Taken together the evidence suggests that H19 up-regulates various cancer-related mRNA expression levels via serving as a ceRNA, and participates in the PI3K–Akt signaling pathway in this manner, playing a key role in promoting cancer progression. The miRNAs targeted by H19 in the current ceRNA network (Table
1) were demonstrated to play a vital role in tumorigenesis. For instance, miR-130 was identified to be an oncogenic miRNA [
17]. Mutant p53 gain-of-function induces EMT through modulation of the miR-130b-ZEB1 axis [
18], and this axis was regulated by H19 in the present ceRNA network. It has been reported that miR-29b-3p was regulated by H19 and promoted EMT in both CRC and bladder cancer [
19,
20]. Two previous studies have shown that phosphorylation of key kinases in the PI3K/AKT/mTOR pathways was regulated by H19 through a ceRNA manner [
21,
22]. Furthermore, H19 regulated many other cancer-related genes [
23] in this network, such as AKT3, CSF1, MET, COL1A1, COL5A1, WWTR1, EPHB4, and TMPRSS3. Cox regression demonstrated that five of the mRNAs regulated by H19 are risk factors in CRC (Fig.

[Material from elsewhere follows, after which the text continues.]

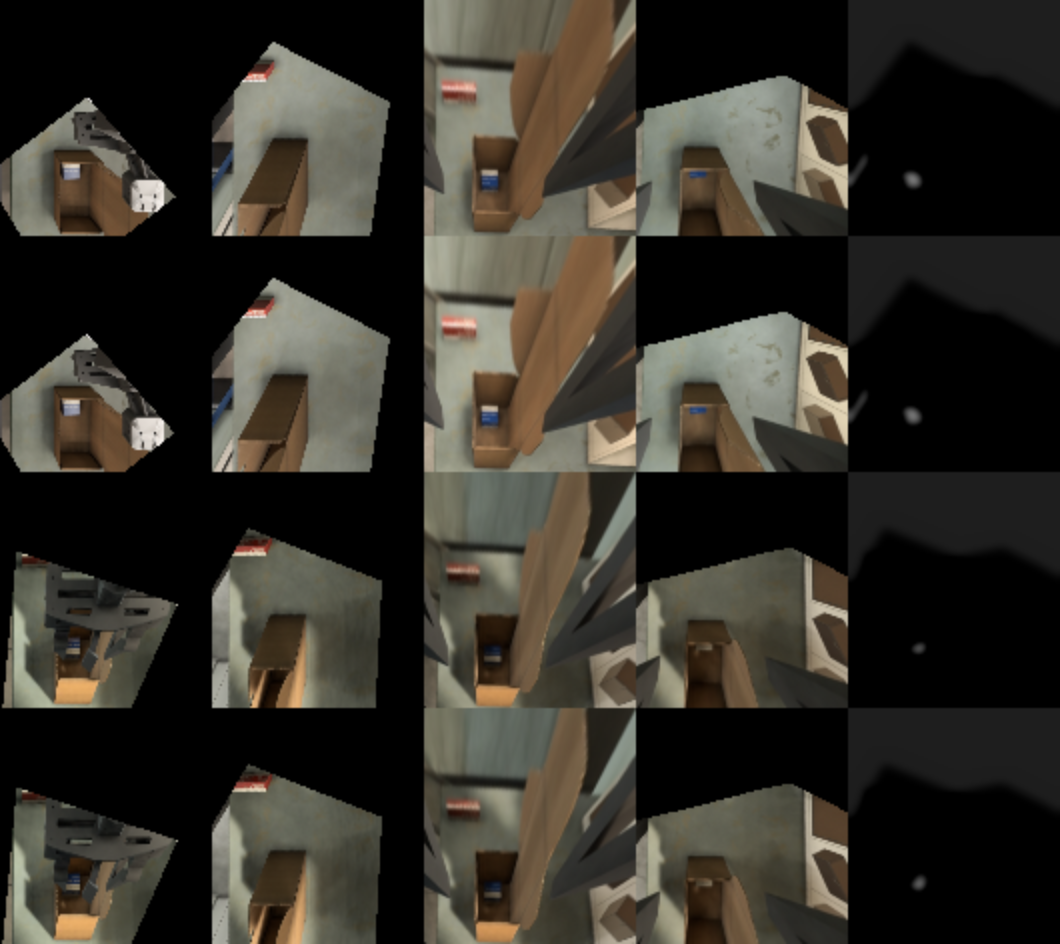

5). Furthermore, Kaplan–Meier analysis revealed that 11 of the mRNAs regulated by H19 are negatively correlated with the OS of CRC patients (Additional file
4).
We found that, in addition to H19, some other lncRNAs or pseudogenes in the present ceRNA network were also associated with OS or other important prognostic parameters. For example, lncRNA KCNQ1OT1 and the pseudogene RPLP0P2 predictors of poor survival in CRC. KCNQ1OT1 has been reported to associated with progression and metastasis of various cancers. Aberration of KCNQ1OT1 transcription was common in CRC. KCNQ1OT1 has been shown to mediate the growth of hepatocellular carcinoma by functioning as a ceRNA of miR-504 [
24] and also to regulate proliferation and cisplatin resistance in tongue cancer via miR-211-5p-mediated Ezrin/Fak/Src signaling [
25]. However, little is known about the function of the pseudogene RPLP0P2. By interacting with 15 miRNAs, RPLP0P2 regulates the expression of 50 mRNAs in the post-transcriptional level (Tables
1,
2). KEGG pathway enrichment analysis showed that these 50 mRNAs were enriched in the PI3K–Akt signaling pathway (FDR = 0.003) and pathways in cancer (FDR = 0.011). Thus, our results suggest that, similar to H19, RPLP0P2 may be an important oncogene and needs to be further studied.
A recent study has indicated that lncRNA interactions with miRNA and mRNA—such as H19, MALAT1, and KCNQ1OT1, HULC, and HOTAIR—could be potential diagnostic and prognostic biomarkers in cancer [
26‐
28]. Some of these key lncRNAs were also found in the present ceRNA network. Since RPLP0P2, H19, and KCNQ1OT1 are associated with survival, they may serve as potential prognostic biomarkers for CRC.
This study has certain limitations. First, analysis of the ceRNA network was based on a bioinformatics algorithm using TCGA and published CLIP-seq data; no further experimental validation was performed. Several novel lncRNAs and pseudogenes with clinical significance in CRC need to be explored further to clarify the underlying molecular mechanism. Second, current research methods and theoretical systems of ceRNA are far from perfect. Research on lncRNA and pseudogenes is still developing, and many aspects need to be improved. Further experimental studies are needed to improve our understanding of the functional role of ncRNAs in CRC.